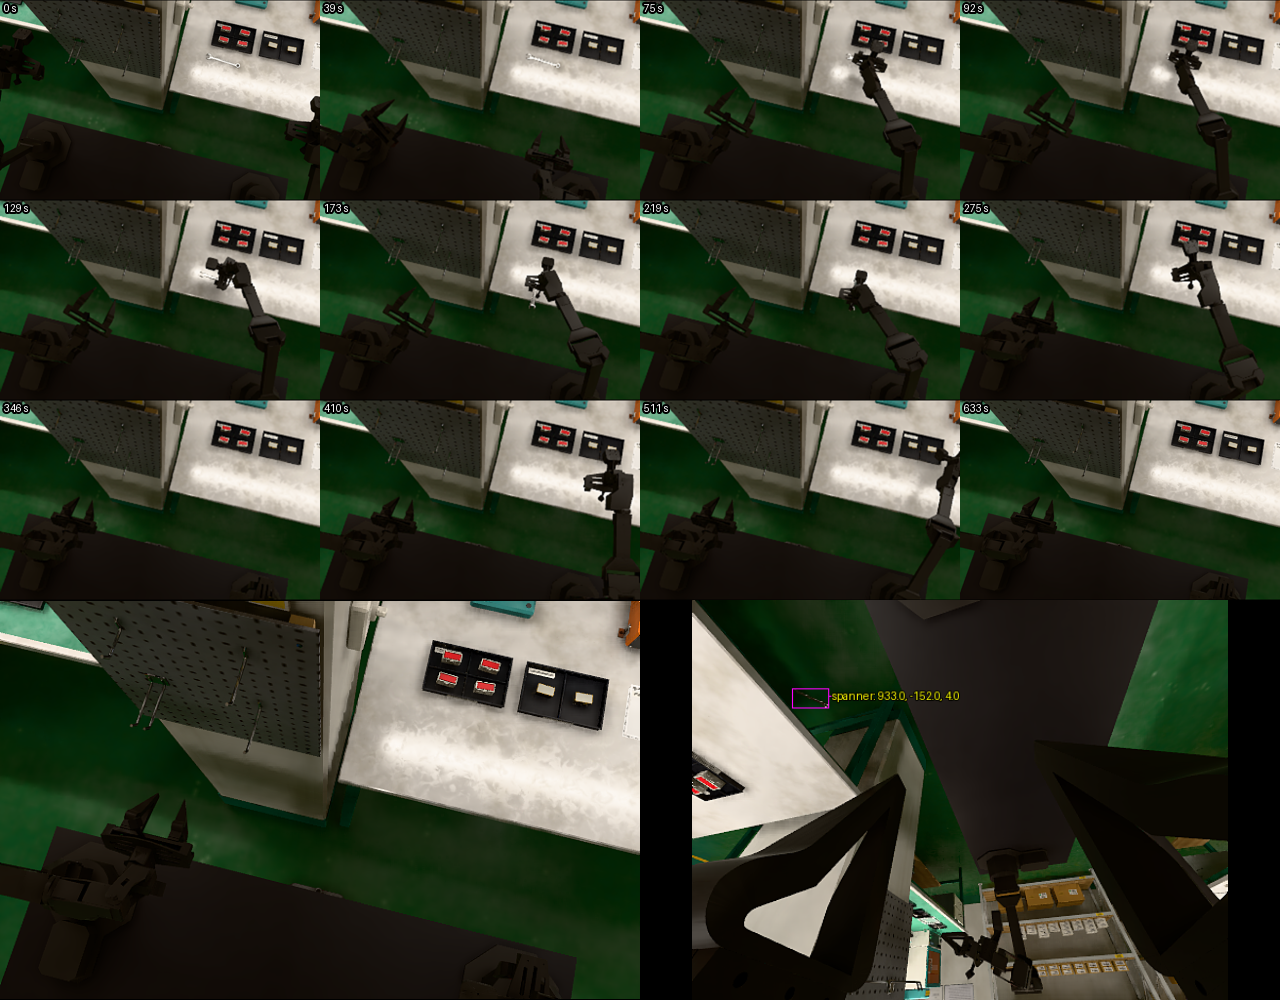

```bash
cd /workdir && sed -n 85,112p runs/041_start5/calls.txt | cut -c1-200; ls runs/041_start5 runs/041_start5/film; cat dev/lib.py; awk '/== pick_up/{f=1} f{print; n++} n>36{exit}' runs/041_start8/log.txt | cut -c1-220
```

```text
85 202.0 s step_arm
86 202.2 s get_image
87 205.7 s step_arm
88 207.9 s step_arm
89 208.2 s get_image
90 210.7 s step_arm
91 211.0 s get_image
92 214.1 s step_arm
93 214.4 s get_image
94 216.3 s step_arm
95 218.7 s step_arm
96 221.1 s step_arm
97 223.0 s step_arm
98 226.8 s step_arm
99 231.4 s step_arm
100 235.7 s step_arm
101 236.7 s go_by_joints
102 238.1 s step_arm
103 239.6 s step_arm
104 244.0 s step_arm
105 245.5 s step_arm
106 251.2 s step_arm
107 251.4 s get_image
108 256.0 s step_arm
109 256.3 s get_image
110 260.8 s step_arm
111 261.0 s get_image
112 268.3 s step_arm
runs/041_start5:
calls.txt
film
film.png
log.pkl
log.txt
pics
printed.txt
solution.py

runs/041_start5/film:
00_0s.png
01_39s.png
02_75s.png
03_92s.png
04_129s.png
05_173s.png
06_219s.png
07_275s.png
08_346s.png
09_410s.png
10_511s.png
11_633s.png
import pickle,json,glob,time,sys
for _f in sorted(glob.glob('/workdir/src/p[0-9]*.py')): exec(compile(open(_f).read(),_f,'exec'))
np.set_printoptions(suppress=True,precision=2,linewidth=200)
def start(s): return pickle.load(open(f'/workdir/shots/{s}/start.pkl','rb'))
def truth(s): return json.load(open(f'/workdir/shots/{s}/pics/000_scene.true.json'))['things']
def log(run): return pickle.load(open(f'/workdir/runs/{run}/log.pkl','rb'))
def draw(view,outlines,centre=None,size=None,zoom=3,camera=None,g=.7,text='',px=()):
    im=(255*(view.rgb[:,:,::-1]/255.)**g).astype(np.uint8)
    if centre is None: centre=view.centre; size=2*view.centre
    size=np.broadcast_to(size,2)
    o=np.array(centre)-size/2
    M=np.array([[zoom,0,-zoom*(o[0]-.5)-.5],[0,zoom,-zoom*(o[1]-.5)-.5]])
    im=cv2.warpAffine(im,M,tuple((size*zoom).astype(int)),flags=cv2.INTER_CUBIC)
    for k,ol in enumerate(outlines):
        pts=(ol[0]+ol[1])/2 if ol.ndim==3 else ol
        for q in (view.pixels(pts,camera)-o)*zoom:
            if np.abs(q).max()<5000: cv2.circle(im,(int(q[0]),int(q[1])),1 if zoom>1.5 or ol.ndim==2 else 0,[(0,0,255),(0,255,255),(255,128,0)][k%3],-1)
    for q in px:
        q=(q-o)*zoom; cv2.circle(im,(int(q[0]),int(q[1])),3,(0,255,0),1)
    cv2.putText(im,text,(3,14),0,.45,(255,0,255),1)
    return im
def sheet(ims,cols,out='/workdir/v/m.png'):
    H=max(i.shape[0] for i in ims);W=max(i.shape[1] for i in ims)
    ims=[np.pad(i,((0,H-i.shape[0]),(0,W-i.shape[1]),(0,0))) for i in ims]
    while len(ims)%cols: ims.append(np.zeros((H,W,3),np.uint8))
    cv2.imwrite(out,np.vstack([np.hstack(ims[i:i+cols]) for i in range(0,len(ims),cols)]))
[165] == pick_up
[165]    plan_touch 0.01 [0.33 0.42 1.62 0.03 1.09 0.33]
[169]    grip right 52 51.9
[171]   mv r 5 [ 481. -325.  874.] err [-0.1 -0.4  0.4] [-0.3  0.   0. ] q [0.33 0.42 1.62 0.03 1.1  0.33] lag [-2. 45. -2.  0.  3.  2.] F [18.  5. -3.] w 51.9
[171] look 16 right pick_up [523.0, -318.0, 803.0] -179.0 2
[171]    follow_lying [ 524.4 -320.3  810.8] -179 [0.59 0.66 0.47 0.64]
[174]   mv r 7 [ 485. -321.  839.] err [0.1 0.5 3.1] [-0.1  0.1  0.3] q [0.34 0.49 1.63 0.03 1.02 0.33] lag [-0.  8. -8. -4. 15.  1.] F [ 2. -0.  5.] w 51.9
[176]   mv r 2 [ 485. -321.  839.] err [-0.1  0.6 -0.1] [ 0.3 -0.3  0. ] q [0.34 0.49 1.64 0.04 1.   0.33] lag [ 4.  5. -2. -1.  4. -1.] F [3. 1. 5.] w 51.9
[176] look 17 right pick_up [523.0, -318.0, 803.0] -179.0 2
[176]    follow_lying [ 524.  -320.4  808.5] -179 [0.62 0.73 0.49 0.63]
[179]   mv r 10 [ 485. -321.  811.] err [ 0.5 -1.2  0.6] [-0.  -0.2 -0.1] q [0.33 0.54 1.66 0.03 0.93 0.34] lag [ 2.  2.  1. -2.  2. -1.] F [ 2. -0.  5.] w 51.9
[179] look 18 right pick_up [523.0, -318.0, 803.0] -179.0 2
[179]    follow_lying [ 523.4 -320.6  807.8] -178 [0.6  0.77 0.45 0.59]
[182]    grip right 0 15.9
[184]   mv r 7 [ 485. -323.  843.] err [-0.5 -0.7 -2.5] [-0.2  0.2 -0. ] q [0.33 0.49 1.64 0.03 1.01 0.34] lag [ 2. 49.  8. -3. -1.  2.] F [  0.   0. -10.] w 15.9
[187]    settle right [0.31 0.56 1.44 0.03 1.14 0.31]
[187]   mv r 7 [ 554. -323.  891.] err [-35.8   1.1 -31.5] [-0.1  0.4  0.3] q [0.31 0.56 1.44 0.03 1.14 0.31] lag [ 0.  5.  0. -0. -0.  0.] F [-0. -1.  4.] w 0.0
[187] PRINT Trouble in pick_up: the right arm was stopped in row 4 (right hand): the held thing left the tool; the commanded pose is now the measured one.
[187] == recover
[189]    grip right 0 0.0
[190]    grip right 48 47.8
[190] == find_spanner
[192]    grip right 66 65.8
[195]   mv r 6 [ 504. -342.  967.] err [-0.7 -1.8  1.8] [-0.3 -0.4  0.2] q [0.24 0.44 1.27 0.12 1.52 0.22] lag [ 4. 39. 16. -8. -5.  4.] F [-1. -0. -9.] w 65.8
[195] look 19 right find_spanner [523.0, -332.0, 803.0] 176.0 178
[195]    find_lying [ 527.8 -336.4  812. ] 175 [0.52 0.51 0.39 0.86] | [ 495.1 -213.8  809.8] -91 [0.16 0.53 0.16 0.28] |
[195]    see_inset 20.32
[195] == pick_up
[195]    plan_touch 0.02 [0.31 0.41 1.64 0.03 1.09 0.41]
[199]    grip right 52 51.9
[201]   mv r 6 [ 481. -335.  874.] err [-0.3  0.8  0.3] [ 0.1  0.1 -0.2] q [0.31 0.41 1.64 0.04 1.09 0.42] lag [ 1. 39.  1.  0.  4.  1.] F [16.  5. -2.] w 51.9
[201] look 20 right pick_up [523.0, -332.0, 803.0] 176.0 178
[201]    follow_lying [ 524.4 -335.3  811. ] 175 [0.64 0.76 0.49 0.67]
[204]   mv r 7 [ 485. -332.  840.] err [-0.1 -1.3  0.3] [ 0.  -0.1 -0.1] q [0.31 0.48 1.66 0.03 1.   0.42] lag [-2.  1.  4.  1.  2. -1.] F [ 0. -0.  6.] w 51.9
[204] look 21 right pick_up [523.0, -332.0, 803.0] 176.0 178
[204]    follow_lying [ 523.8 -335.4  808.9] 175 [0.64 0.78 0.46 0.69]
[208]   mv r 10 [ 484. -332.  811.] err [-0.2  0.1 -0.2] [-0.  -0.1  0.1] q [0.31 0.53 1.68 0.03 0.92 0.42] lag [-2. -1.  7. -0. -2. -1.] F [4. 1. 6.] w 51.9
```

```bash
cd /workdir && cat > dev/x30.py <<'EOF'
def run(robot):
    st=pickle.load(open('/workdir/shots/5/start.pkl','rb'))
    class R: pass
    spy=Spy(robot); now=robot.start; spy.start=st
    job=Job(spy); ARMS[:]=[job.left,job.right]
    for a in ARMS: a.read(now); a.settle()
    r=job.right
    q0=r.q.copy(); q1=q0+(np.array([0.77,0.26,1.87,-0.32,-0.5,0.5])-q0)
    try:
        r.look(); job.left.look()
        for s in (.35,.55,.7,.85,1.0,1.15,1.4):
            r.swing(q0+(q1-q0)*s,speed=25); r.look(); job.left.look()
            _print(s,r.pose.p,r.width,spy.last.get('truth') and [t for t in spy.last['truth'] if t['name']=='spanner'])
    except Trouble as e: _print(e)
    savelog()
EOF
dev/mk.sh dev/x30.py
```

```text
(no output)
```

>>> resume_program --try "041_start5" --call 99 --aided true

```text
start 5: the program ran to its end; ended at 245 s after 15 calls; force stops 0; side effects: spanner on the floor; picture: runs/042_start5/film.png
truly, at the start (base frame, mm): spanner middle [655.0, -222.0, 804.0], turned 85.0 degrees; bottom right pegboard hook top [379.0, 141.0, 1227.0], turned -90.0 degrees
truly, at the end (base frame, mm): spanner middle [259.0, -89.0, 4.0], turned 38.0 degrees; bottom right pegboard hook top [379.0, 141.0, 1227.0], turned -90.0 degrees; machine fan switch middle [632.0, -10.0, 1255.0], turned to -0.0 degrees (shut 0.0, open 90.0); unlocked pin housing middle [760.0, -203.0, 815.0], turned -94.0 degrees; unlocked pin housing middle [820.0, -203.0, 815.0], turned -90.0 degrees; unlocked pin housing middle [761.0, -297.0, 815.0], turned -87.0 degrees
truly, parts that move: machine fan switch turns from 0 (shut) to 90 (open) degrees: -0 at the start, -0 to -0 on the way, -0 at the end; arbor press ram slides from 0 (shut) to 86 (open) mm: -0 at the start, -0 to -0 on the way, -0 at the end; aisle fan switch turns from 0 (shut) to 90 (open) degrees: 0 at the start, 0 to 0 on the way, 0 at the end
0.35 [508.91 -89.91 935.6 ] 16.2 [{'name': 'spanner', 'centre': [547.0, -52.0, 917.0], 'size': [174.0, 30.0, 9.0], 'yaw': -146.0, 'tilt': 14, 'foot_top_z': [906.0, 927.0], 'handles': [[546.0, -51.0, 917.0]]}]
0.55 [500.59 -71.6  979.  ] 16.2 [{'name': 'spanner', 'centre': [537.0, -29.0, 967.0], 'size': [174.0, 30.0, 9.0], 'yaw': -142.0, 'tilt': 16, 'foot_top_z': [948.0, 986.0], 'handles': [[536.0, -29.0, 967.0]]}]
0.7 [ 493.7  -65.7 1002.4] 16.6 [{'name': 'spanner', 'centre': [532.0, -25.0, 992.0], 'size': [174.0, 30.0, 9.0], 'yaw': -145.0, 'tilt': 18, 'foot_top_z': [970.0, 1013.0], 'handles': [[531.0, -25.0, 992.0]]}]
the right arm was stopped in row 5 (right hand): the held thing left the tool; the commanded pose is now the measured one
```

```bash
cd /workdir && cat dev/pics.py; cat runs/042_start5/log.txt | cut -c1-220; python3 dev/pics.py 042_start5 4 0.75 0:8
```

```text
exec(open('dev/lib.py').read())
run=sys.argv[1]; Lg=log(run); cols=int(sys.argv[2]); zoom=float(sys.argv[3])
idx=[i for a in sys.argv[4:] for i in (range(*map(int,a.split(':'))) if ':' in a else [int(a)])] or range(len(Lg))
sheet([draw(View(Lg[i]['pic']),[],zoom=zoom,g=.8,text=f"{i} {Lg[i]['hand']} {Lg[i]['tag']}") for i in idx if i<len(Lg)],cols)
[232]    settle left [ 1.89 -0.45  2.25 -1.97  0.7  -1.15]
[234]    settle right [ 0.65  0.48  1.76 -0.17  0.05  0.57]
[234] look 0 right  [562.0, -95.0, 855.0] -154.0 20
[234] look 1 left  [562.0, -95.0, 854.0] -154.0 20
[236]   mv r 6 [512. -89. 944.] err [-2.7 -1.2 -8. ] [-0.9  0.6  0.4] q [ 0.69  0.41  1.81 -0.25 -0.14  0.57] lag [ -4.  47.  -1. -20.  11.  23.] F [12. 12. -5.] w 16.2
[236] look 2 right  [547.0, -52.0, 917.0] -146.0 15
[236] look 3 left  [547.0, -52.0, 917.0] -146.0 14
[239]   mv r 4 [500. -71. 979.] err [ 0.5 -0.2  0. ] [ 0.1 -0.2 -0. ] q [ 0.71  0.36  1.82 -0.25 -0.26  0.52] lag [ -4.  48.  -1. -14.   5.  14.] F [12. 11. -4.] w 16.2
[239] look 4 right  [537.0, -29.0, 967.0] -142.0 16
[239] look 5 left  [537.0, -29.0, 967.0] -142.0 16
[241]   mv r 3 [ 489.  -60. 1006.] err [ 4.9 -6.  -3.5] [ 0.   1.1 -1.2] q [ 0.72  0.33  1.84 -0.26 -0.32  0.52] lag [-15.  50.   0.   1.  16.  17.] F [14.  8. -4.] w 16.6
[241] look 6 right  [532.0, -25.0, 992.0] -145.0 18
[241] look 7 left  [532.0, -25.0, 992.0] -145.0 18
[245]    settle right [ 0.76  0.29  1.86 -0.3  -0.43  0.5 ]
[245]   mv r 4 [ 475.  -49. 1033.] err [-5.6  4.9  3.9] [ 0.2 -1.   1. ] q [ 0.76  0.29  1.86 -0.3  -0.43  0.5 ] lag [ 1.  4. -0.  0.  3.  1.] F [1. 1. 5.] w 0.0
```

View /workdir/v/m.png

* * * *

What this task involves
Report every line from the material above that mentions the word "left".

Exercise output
[187] PRINT Trouble in pick_up: the right arm was stopped in row 4 (right hand): the held thing left the tool; the commanded pose is now the measured one.
    job=Job(spy); ARMS[:]=[job.left,job.right]
        r.look(); job.left.look()
            r.swing(q0+(q1-q0)*s,speed=25); r.look(); job.left.look()
the right arm was stopped in row 5 (right hand): the held thing left the tool; the commanded pose is now the measured one
[232]    settle left [ 1.89 -0.45  2.25 -1.97  0.7  -1.15]
[234] look 1 left  [562.0, -95.0, 854.0] -154.0 20
[236] look 3 left  [547.0, -52.0, 917.0] -146.0 14
[239] look 5 left  [537.0, -29.0, 967.0] -142.0 16
[241] look 7 left  [532.0, -25.0, 992.0] -145.0 18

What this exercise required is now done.